Selling digital products can be just as successful as selling physical products. Graphics, software, eBooks, design elements, sound effects, songs and videos are just a few types of digital products that are in popular demand. So if you can turn your hand to creating digital products, let’s have a look at how you can make money online from this skill…
Now, it’s time to start creating and uploading content. Make sure you’re using a high-enough quality camera (most smartphones will work but I’d suggest at least having a tripod so your footage isn’t shaky), but don’t worry about being perfect at first. The beauty of YouTube is that you can continue to test out different content and styles as you find what works for you. Instead, stick to a regular schedule to build up your subscriber base.
Multi-vendor marketplaces, like ThemeForest, can be very successful. Chose a niche and create a vendor website for it. Your marketplace could be anything, from a platform for local artists to sell their work on, to an online digital product store.

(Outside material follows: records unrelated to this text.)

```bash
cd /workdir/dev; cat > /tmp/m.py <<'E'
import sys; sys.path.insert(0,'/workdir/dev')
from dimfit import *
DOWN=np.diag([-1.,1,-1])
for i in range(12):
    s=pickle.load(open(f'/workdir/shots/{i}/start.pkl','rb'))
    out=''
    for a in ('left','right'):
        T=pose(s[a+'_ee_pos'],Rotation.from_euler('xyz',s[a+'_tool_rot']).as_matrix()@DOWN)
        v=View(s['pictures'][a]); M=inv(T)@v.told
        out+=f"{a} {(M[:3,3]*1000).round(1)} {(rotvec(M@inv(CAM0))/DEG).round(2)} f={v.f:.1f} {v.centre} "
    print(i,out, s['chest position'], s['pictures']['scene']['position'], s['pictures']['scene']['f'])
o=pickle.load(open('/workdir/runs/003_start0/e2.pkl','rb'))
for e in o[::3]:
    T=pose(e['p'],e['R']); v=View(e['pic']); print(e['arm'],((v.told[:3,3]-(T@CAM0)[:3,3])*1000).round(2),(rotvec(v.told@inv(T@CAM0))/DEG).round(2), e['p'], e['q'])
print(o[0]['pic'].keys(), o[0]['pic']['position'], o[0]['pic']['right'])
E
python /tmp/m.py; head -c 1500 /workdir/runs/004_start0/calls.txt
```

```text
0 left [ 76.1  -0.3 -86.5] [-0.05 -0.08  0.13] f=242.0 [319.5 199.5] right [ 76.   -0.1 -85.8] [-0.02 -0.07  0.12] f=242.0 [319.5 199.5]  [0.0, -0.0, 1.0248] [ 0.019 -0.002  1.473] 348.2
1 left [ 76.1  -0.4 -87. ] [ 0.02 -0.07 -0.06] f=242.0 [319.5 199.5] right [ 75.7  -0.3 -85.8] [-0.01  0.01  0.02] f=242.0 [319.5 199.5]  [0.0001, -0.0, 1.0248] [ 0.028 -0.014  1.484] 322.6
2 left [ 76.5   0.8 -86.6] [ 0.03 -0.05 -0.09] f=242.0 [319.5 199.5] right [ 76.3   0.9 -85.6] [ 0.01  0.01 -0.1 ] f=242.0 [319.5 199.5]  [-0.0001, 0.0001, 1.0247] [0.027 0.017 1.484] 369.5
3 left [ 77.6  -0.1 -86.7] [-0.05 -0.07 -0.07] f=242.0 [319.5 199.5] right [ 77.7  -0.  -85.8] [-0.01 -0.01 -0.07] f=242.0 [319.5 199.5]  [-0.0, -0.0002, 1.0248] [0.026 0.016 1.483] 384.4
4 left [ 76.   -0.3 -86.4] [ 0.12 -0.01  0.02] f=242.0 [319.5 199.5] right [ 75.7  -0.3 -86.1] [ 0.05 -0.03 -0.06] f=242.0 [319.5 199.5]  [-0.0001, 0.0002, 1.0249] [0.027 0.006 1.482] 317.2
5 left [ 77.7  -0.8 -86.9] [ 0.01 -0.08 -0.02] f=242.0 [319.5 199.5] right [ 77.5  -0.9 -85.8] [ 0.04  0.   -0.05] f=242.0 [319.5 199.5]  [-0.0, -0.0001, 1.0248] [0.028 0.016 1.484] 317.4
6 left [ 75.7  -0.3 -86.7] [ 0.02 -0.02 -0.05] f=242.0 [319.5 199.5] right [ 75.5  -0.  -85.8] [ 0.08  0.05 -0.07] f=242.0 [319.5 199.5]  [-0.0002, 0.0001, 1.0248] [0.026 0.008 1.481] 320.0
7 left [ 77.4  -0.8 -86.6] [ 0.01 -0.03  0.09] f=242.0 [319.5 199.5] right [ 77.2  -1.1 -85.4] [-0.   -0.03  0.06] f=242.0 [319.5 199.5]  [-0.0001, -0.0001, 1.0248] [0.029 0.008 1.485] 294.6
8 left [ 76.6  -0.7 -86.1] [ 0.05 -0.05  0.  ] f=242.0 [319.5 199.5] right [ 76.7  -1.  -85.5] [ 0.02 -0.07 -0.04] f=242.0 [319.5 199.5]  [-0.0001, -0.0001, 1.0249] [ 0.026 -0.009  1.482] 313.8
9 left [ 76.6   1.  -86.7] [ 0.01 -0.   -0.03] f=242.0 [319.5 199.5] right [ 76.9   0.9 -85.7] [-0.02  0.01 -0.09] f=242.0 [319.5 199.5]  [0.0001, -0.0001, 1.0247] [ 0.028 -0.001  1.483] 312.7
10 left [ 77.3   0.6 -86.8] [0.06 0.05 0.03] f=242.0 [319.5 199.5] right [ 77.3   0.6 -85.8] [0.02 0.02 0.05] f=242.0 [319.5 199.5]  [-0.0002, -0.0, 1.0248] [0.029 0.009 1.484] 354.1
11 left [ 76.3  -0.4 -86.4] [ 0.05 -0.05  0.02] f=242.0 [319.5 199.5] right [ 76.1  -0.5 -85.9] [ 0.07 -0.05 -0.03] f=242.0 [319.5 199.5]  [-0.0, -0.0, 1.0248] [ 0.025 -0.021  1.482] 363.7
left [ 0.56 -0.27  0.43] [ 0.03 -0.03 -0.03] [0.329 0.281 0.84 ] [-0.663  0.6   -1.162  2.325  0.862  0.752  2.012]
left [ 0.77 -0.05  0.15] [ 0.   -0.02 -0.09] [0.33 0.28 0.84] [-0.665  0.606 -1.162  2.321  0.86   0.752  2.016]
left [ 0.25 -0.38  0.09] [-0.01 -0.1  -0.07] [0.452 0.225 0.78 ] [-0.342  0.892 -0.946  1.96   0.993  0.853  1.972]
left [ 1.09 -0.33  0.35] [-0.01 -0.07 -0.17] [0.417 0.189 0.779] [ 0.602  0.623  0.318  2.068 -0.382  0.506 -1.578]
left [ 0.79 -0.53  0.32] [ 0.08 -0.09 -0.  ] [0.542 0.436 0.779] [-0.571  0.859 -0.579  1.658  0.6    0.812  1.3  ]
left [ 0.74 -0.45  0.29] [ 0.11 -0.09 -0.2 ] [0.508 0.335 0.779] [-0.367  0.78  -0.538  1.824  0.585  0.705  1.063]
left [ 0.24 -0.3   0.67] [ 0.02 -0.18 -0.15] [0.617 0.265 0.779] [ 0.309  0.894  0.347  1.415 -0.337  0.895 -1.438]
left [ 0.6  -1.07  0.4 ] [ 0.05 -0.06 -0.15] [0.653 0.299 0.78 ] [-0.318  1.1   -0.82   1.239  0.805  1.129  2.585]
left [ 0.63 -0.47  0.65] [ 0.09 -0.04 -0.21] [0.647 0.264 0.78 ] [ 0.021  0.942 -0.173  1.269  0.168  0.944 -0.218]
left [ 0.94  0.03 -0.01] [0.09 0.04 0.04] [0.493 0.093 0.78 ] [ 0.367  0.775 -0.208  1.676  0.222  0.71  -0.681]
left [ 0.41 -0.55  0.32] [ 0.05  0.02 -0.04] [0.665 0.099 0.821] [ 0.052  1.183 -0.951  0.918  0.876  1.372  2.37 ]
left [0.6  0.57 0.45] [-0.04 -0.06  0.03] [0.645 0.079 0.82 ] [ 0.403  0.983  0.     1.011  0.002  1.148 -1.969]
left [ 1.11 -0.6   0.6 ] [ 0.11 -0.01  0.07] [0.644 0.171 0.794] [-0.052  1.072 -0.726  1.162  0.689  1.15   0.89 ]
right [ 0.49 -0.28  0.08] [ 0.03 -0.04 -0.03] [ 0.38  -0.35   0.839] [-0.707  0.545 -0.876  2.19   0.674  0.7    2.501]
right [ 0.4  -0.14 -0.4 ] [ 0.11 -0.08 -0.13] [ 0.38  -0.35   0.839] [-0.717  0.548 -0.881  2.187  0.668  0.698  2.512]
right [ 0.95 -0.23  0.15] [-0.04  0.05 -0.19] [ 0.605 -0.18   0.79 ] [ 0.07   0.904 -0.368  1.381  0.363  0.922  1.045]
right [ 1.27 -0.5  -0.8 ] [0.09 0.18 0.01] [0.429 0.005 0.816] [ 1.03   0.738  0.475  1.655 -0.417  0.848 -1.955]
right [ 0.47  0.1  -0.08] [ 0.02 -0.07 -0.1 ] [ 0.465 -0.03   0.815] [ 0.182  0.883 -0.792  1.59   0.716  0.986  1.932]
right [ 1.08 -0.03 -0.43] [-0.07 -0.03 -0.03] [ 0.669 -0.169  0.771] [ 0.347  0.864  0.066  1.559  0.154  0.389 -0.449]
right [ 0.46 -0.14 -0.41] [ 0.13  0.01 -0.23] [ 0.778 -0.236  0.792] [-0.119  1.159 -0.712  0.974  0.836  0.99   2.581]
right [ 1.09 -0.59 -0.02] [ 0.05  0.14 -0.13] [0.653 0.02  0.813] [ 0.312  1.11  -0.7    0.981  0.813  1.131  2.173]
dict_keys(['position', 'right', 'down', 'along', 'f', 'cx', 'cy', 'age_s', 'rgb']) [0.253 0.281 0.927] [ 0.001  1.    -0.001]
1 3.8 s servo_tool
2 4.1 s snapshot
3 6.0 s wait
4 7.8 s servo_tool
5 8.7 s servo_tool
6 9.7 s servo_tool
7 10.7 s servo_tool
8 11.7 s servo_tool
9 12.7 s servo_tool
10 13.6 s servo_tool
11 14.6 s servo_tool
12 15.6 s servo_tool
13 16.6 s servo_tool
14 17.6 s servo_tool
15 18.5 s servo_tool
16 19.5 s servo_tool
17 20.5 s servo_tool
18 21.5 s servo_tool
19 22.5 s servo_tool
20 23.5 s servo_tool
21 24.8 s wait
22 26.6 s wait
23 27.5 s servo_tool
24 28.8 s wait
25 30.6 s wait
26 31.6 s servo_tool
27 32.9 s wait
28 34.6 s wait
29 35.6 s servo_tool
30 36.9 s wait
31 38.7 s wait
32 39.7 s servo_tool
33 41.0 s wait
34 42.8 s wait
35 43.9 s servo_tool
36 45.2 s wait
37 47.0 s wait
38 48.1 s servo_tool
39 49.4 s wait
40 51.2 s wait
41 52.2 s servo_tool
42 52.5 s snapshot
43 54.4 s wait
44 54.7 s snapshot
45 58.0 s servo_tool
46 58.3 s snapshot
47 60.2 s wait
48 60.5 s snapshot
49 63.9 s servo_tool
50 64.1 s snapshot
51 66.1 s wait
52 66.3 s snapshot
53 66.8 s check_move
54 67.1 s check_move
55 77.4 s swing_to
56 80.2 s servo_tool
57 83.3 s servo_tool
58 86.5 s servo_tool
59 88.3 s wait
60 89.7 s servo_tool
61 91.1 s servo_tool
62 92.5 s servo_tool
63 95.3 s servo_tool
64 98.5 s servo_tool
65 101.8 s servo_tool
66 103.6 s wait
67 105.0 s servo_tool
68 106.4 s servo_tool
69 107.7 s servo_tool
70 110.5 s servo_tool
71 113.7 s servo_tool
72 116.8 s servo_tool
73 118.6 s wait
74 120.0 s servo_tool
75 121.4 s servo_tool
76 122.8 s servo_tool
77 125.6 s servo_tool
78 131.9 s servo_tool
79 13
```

Once set up, invite people in that industry to sell their products on your site. You take a percentage of their profits when items sell.

Mechanical Turk is Amazon's take on micro-jobs. These are small miniscule-jobs that you can do for other people, which they call HITs, or Human Intelligence Tasks. These are super simple tasks that anyone can do. Some examples are listing off some URLs with certain kinds of images for one cent, or recording a few phrases with a microphone for 6 cents.
If you are a professional photographer, or have a real flair for photography, then selling your images on other sites could be an idea. This could be done alongside your own photography site, as it is a good way help get your work viewed by a wider audience. There are numerous stock image websites to contribute to, but choosing a popular high-end site like Shutterstock should ensure your photographs make you some money.

Wow! So Jenn gave her personal experience and really didn’t seem rude about it at all. But by responding with name calling and a rather explosive and rude response, you, Doesn’t Matter, are the one that looks like a jerkoff. “You look so freaking inconsiderate. The age of entitlement……….ho hum.” Umm… might want to take a look in the mirror on that one.

If I have a blog that is getting 100,000 page views a month that means that I’m probably getting at least 50,000 people to the site (most blogs will do between 1.2 to 1.4 pages per session). That means I have to try and get some small percentage of those people to buy something from me if I really want to do well. If I can’t get them to buy something then (in some cases) I have ads running on the site that will make me money anyways.
You may decide to create free videos as extra content for your blog, and not sell them at all. If this is the case then you can still make money from these videos by selling advertising space on them (in the same way as discussed for monetizing podcasts). Once you have high volumes of traffic visiting your blog, and watching your videos, you can charge businesses to advertise at the beginning of your videos. Use website’s like Izea to help you connect with companies willing to pay to advertise on your blog.
Wow! So Jenn gave her personal experience and really didn’t seem rude about it at all. But by responding with name calling and a rather explosive and rude response, you, Doesn’t Matter, are the one that looks like a jerkoff. “You look so freaking inconsiderate. The age of entitlement……….ho hum.” Umm… might want to take a look in the mirror on that one.